September 2014. I am walking down a narrow-ish pavement, dimly lit by old style street lamps. It is a quiet street devoid of any motor traffic. It is pleasantly warm despite the time of day. In the distance I can see a figure dressed in dark clothes approaching. Judging by the stature and clothing, I conclude that the person is male, about my height and build. He moves quietly towards me.
As we pass each other, we are both bathed momentarily in the lamplight from above. I can clearly see all his features in detail as he briefly glances in my direction, smiles in a non-committal manner at me, and continues past.
The most notable feature is that the man’s face is lopsided, with one ear completely mis-located, compared to the eyes/nose grid. He has busy eyebrows and the lamp-light is strong enough for me to be able to classify them as ‘grey.’ As is the thinning hair with receding hairline, and overgrown sideburns. Quite obviously, a creature dating back quite a number of decades.
I have this nagging feeling. Where Have I seen this person before? He certainly didn’t resemble any of my workmates, no-one that I have met in New Zealand, yet I have this strange feeling that I have met him. Or was it in a previous life? All this uncertainty takes a few mere milli-seconds.
I decide: Call the guy back, and go and ask him who he is and where do I know him from? It’s now or never. He who hesitates is lost, I tell myself.
I turn around. The pavement is clear for at least 50 metres behind me. I can see clearly and there are no exits, yet the guy has disappeared into thin air, it would seem. He has gone!
* * * * *
Sometime in 1953: Picture a barber shop chair with a wooden plank across the arm-rests, with a skinny wee young lad sitting high in that timber saddle, covered in a white cloak. On the floor around the huge base of the chair, lies piles of furry blonde hair. The barber wearing a white coat turns to the lad’s mother, who is standing guard next to him.
“Is that Ok? You see I have to cut this side a bit shorter than that one, so that his head doesn’t look too unbalanced.”
Both the barber and the mother appear to be oblivious that the lad can hear their conversation, and at six years of age going on seven, has no problem in understanding what is being said. The barber could just as well have cut off one of the kid’s ears with his razor, why not?

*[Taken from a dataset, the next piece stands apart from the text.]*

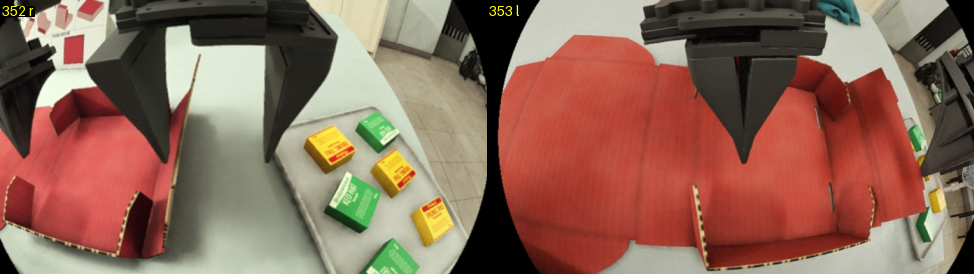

“I’ve never seen a kid with such a skew head. Did you squash him like that, or did he just… fall?”
* * * * *
I have it in good authority that the kid did not change his name to Harrison Ford, either.
Footnote:
This post is based on true events, and the guy under the lamp-post has still to be traced… if indeed he even exists… And, yes, Harrison Ford does wear a stud in his left ear-lobe, but, no, he definitely wasn’t the mystery pedestrian.